Divide using synthetic division $$ ( x^{3}+4x^{2}-7x+1 ) \div ( x-7 ) $$
Answer
The synthetic division table is:
$$ \begin{array}{c|rrrr}7&1&4&-7&1\\& & 7& 77& \color{black}{490} \\ \hline &\color{blue}{1}&\color{blue}{11}&\color{blue}{70}&\color{orangered}{491} \end{array} $$The solution is:
$$ \frac{ x^{3}+4x^{2}-7x+1 }{ x-7 } = \color{blue}{x^{2}+11x+70} ~+~ \frac{ \color{red}{ 491 } }{ x-7 } $$Explanation
Step 1 : Write down the coefficients of the dividend into division table. Put the zero from $ x -7 = 0 $ ( $ x = \color{blue}{ 7 } $ ) at the left.
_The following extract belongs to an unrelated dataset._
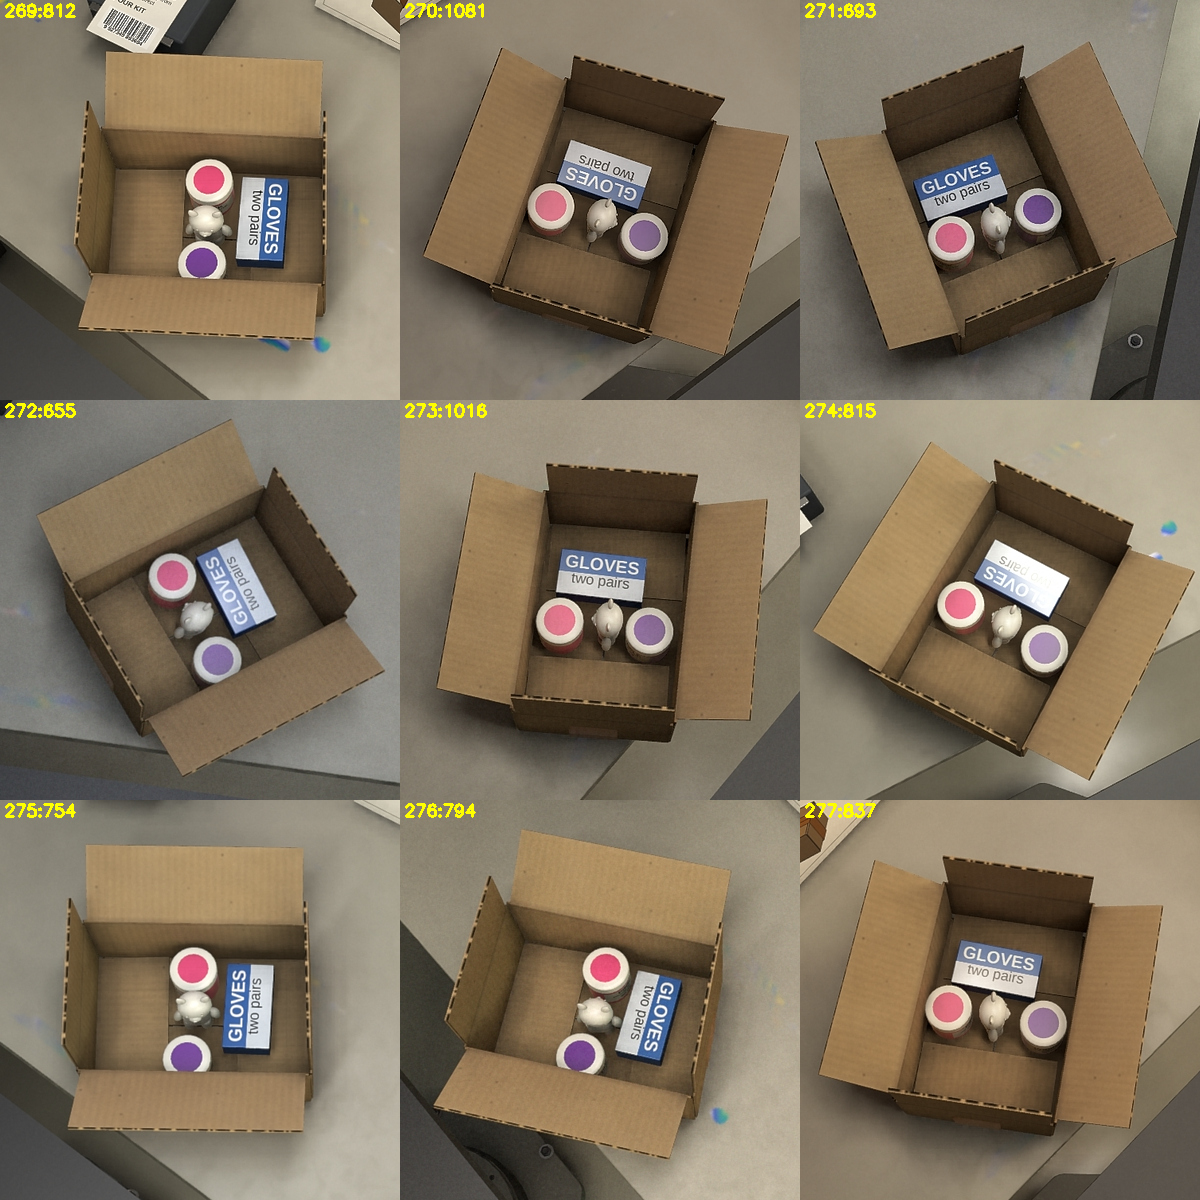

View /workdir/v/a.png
$$ \begin{array}{c|rrrr}\color{blue}{7}&1&4&-7&1\\& & & & \\ \hline &&&& \end{array} $$Step 1 : Bring down the leading coefficient to the bottom row.
$$ \begin{array}{c|rrrr}7&\color{orangered}{ 1 }&4&-7&1\\& & & & \\ \hline &\color{orangered}{1}&&& \end{array} $$Step 2 : Multiply by the number on the left, and carry the result into the next column: $ \color{blue}{ 7 } \cdot \color{blue}{ 1 } = \color{blue}{ 7 } $.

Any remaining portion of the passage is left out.